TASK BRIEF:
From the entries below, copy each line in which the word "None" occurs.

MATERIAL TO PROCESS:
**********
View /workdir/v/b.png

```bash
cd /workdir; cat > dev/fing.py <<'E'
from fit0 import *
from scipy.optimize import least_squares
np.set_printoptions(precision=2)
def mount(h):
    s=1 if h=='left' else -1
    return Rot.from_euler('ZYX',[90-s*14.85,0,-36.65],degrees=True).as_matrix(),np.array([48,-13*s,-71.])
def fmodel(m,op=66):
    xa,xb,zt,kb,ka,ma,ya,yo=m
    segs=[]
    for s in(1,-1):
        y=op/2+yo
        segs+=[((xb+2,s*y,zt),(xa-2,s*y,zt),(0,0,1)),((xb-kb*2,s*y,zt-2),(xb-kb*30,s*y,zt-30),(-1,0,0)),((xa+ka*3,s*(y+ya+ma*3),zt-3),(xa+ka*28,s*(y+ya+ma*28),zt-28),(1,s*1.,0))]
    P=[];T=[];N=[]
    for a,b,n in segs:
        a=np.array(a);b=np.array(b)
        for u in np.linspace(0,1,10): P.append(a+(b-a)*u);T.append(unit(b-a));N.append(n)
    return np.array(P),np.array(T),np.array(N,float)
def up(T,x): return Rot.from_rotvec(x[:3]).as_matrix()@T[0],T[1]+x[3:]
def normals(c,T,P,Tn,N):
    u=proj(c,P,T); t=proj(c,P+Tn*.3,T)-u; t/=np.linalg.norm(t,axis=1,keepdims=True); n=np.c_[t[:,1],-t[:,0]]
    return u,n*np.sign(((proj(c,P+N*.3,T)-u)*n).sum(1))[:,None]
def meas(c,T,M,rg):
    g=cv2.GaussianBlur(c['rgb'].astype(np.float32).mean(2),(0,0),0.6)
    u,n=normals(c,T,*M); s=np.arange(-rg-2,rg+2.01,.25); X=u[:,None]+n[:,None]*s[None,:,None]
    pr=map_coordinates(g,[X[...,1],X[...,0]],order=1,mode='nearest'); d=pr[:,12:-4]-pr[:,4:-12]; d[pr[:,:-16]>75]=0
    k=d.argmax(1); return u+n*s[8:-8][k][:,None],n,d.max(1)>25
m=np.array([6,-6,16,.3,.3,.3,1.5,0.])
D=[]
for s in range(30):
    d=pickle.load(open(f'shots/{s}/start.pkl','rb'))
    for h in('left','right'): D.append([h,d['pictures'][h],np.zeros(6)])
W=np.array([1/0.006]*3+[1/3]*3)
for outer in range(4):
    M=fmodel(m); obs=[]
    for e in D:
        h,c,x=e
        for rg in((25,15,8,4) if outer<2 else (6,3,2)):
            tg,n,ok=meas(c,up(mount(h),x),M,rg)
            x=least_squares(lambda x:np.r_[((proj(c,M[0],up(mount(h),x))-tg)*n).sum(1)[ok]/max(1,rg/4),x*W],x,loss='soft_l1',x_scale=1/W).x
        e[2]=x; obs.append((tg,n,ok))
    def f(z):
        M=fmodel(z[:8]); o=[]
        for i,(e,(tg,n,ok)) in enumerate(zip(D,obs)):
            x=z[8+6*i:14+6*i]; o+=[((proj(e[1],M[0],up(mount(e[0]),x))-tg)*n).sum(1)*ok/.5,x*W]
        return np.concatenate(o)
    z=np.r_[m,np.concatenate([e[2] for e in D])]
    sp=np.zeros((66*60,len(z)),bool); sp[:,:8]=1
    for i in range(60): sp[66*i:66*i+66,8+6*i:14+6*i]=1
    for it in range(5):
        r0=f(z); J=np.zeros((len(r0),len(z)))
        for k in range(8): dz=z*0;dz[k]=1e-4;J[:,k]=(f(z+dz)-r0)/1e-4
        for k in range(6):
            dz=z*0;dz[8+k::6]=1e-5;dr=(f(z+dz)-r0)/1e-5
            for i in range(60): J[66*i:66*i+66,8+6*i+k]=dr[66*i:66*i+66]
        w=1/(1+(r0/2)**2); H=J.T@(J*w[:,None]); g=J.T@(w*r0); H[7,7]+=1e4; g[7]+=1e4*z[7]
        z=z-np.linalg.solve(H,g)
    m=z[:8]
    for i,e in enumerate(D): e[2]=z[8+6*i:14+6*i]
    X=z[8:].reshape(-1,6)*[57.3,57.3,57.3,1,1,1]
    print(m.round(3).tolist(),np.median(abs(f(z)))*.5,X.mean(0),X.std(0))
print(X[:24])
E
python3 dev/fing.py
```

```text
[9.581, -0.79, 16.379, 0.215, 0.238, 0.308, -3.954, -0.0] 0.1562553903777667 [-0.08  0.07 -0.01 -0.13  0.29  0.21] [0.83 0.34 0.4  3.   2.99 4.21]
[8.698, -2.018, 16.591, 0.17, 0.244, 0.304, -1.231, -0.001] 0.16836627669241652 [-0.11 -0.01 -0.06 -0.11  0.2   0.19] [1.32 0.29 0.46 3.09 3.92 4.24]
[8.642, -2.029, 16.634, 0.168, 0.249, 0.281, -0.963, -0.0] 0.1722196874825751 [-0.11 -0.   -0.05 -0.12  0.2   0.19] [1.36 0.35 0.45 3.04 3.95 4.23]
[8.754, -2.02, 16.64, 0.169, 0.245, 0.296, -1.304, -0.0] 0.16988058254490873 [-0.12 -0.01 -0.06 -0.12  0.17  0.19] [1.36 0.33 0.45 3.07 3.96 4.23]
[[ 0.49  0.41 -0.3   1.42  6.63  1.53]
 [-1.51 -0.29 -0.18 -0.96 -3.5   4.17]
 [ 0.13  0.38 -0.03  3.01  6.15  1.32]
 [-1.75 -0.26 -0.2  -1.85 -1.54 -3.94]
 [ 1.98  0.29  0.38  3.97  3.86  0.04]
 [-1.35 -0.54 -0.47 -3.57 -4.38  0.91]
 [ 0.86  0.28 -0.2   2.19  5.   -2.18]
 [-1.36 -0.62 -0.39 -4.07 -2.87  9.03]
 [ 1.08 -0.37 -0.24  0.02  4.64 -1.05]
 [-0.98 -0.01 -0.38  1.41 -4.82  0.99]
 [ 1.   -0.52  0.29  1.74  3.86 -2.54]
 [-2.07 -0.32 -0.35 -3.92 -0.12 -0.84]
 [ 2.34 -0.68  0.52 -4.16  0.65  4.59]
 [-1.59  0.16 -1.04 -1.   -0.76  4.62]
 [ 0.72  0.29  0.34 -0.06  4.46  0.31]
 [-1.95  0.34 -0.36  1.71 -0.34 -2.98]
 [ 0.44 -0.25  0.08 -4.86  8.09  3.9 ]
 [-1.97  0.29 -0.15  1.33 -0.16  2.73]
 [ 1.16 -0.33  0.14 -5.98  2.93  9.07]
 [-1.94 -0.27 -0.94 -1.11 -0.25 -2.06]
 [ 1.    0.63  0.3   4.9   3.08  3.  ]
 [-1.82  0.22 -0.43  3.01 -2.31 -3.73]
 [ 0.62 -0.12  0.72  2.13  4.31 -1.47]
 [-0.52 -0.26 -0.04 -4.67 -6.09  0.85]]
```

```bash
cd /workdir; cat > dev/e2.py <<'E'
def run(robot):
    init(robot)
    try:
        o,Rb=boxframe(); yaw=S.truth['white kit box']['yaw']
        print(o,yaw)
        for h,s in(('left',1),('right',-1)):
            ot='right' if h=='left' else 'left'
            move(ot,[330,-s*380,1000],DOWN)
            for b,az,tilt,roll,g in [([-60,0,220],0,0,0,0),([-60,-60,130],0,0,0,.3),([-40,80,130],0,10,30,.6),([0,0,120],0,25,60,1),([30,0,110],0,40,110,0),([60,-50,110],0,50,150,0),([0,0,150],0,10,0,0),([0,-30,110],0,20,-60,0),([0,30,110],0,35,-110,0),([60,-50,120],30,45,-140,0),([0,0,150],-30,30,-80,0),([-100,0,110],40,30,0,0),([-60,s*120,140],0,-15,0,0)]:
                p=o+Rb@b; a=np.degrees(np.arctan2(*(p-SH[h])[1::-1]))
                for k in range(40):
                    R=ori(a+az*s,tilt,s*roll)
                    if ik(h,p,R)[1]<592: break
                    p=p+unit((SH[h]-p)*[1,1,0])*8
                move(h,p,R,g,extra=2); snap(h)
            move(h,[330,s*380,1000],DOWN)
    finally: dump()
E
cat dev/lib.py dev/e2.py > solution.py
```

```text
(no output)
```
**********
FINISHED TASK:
    return u,n*np.sign(((proj(c,P+N*.3,T)-u)*n).sum(1))[:,None]
    u,n=normals(c,T,*M); s=np.arange(-rg-2,rg+2.01,.25); X=u[:,None]+n[:,None]*s[None,:,None]
    k=d.argmax(1); return u+n*s[8:-8][k][:,None],n,d.max(1)>25
        w=1/(1+(r0/2)**2); H=J.T@(J*w[:,None]); g=J.T@(w*r0); H[7,7]+=1e4; g[7]+=1e4*z[7]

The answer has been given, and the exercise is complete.